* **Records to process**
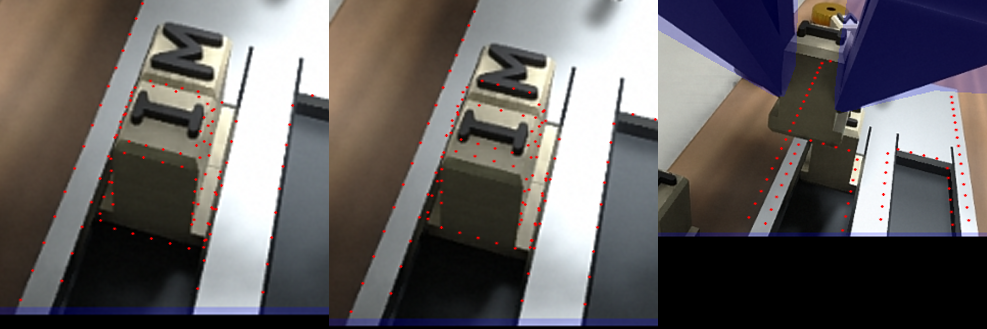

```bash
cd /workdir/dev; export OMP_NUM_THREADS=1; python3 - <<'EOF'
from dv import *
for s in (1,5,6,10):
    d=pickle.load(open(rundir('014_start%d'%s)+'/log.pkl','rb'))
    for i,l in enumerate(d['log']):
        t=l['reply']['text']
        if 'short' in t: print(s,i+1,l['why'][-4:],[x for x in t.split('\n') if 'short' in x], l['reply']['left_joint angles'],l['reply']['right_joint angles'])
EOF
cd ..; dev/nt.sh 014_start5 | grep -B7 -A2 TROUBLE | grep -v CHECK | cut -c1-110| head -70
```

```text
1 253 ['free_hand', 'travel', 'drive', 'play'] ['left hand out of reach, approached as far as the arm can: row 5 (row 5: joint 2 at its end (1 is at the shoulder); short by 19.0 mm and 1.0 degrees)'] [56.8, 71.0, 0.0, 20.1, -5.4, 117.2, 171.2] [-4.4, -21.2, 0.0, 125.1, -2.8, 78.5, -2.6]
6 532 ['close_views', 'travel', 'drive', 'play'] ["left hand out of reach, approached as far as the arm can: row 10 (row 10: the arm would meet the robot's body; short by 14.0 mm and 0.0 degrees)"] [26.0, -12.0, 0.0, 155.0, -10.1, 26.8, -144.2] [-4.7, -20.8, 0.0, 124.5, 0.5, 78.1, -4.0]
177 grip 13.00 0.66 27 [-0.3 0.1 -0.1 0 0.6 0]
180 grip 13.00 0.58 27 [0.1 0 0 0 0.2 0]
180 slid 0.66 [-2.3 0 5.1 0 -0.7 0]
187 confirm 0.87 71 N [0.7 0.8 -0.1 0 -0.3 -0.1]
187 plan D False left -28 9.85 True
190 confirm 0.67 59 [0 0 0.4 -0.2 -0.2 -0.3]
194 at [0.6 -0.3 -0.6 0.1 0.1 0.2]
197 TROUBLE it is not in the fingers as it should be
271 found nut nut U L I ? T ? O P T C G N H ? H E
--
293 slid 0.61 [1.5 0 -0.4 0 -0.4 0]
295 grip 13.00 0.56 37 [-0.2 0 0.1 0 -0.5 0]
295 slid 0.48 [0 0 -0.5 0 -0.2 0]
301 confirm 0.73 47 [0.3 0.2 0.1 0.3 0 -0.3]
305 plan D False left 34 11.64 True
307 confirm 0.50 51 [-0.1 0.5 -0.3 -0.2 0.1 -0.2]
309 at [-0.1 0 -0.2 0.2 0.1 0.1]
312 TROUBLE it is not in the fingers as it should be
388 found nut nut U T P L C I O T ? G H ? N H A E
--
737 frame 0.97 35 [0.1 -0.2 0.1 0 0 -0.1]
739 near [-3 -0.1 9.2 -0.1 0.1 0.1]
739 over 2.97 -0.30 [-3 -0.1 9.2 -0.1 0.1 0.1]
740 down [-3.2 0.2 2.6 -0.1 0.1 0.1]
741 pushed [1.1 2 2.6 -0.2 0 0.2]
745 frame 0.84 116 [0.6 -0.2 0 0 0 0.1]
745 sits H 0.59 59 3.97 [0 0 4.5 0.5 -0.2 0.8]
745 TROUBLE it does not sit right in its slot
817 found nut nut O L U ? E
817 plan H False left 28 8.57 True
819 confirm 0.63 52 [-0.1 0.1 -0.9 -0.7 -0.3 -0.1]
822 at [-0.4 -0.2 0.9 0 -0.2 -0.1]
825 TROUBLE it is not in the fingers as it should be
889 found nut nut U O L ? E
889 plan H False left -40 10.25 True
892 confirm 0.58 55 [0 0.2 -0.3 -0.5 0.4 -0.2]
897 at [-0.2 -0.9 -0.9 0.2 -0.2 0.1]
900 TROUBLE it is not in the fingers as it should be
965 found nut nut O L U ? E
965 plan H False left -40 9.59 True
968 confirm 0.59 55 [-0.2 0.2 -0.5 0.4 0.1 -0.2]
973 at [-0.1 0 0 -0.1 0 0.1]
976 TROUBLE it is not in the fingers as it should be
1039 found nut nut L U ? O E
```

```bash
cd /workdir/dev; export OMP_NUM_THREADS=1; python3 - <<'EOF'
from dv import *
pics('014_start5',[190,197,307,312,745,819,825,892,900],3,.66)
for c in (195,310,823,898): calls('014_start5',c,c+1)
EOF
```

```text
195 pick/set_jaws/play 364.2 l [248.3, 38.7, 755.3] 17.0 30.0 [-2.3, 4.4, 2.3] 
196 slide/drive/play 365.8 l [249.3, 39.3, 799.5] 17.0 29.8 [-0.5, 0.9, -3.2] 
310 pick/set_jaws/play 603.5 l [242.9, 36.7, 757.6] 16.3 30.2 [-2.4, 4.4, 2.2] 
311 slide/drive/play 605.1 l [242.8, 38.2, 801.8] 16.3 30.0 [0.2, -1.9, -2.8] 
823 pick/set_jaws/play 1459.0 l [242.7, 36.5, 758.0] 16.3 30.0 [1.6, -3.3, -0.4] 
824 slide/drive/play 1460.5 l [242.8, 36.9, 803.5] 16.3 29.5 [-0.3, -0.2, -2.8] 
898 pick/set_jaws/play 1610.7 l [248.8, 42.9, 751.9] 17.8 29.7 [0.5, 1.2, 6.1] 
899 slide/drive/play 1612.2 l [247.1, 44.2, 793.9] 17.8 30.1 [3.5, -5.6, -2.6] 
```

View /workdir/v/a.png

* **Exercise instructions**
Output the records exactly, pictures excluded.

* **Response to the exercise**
```bash
cd /workdir/dev; export OMP_NUM_THREADS=1; python3 - <<'EOF'
from dv import *
for s in (1,5,6,10):
    d=pickle.load(open(rundir('014_start%d'%s)+'/log.pkl','rb'))
    for i,l in enumerate(d['log']):
        t=l['reply']['text']
        if 'short' in t: print(s,i+1,l['why'][-4:],[x for x in t.split('\n') if 'short' in x], l['reply']['left_joint angles'],l['reply']['right_joint angles'])
EOF
cd ..; dev/nt.sh 014_start5 | grep -B7 -A2 TROUBLE | grep -v CHECK | cut -c1-110| head -70
```

```text
1 253 ['free_hand', 'travel', 'drive', 'play'] ['left hand out of reach, approached as far as the arm can: row 5 (row 5: joint 2 at its end (1 is at the shoulder); short by 19.0 mm and 1.0 degrees)'] [56.8, 71.0, 0.0, 20.1, -5.4, 117.2, 171.2] [-4.4, -21.2, 0.0, 125.1, -2.8, 78.5, -2.6]
6 532 ['close_views', 'travel', 'drive', 'play'] ["left hand out of reach, approached as far as the arm can: row 10 (row 10: the arm would meet the robot's body; short by 14.0 mm and 0.0 degrees)"] [26.0, -12.0, 0.0, 155.0, -10.1, 26.8, -144.2] [-4.7, -20.8, 0.0, 124.5, 0.5, 78.1, -4.0]
177 grip 13.00 0.66 27 [-0.3 0.1 -0.1 0 0.6 0]
180 grip 13.00 0.58 27 [0.1 0 0 0 0.2 0]
180 slid 0.66 [-2.3 0 5.1 0 -0.7 0]
187 confirm 0.87 71 N [0.7 0.8 -0.1 0 -0.3 -0.1]
187 plan D False left -28 9.85 True
190 confirm 0.67 59 [0 0 0.4 -0.2 -0.2 -0.3]
194 at [0.6 -0.3 -0.6 0.1 0.1 0.2]
197 TROUBLE it is not in the fingers as it should be
271 found nut nut U L I ? T ? O P T C G N H ? H E
--
293 slid 0.61 [1.5 0 -0.4 0 -0.4 0]
295 grip 13.00 0.56 37 [-0.2 0 0.1 0 -0.5 0]
295 slid 0.48 [0 0 -0.5 0 -0.2 0]
301 confirm 0.73 47 [0.3 0.2 0.1 0.3 0 -0.3]
305 plan D False left 34 11.64 True
307 confirm 0.50 51 [-0.1 0.5 -0.3 -0.2 0.1 -0.2]
309 at [-0.1 0 -0.2 0.2 0.1 0.1]
312 TROUBLE it is not in the fingers as it should be
388 found nut nut U T P L C I O T ? G H ? N H A E
--
737 frame 0.97 35 [0.1 -0.2 0.1 0 0 -0.1]
739 near [-3 -0.1 9.2 -0.1 0.1 0.1]
739 over 2.97 -0.30 [-3 -0.1 9.2 -0.1 0.1 0.1]
740 down [-3.2 0.2 2.6 -0.1 0.1 0.1]
741 pushed [1.1 2 2.6 -0.2 0 0.2]
745 frame 0.84 116 [0.6 -0.2 0 0 0 0.1]
745 sits H 0.59 59 3.97 [0 0 4.5 0.5 -0.2 0.8]
745 TROUBLE it does not sit right in its slot
817 found nut nut O L U ? E
817 plan H False left 28 8.57 True
819 confirm 0.63 52 [-0.1 0.1 -0.9 -0.7 -0.3 -0.1]
822 at [-0.4 -0.2 0.9 0 -0.2 -0.1]
825 TROUBLE it is not in the fingers as it should be
889 found nut nut U O L ? E
889 plan H False left -40 10.25 True
892 confirm 0.58 55 [0 0.2 -0.3 -0.5 0.4 -0.2]
897 at [-0.2 -0.9 -0.9 0.2 -0.2 0.1]
900 TROUBLE it is not in the fingers as it should be
965 found nut nut O L U ? E
965 plan H False left -40 9.59 True
968 confirm 0.59 55 [-0.2 0.2 -0.5 0.4 0.1 -0.2]
973 at [-0.1 0 0 -0.1 0 0.1]
976 TROUBLE it is not in the fingers as it should be
1039 found nut nut L U ? O E
```

```bash
cd /workdir/dev; export OMP_NUM_THREADS=1; python3 - <<'EOF'
from dv import *
pics('014_start5',[190,197,307,312,745,819,825,892,900],3,.66)
for c in (195,310,823,898): calls('014_start5',c,c+1)
EOF
```

```text
195 pick/set_jaws/play 364.2 l [248.3, 38.7, 755.3] 17.0 30.0 [-2.3, 4.4, 2.3] 
196 slide/drive/play 365.8 l [249.3, 39.3, 799.5] 17.0 29.8 [-0.5, 0.9, -3.2] 
310 pick/set_jaws/play 603.5 l [242.9, 36.7, 757.6] 16.3 30.2 [-2.4, 4.4, 2.2] 
311 slide/drive/play 605.1 l [242.8, 38.2, 801.8] 16.3 30.0 [0.2, -1.9, -2.8] 
823 pick/set_jaws/play 1459.0 l [242.7, 36.5, 758.0] 16.3 30.0 [1.6, -3.3, -0.4] 
824 slide/drive/play 1460.5 l [242.8, 36.9, 803.5] 16.3 29.5 [-0.3, -0.2, -2.8] 
898 pick/set_jaws/play 1610.7 l [248.8, 42.9, 751.9] 17.8 29.7 [0.5, 1.2, 6.1] 
899 slide/drive/play 1612.2 l [247.1, 44.2, 793.9] 17.8 30.1 [3.5, -5.6, -2.6] 
```

View /workdir/v/a.png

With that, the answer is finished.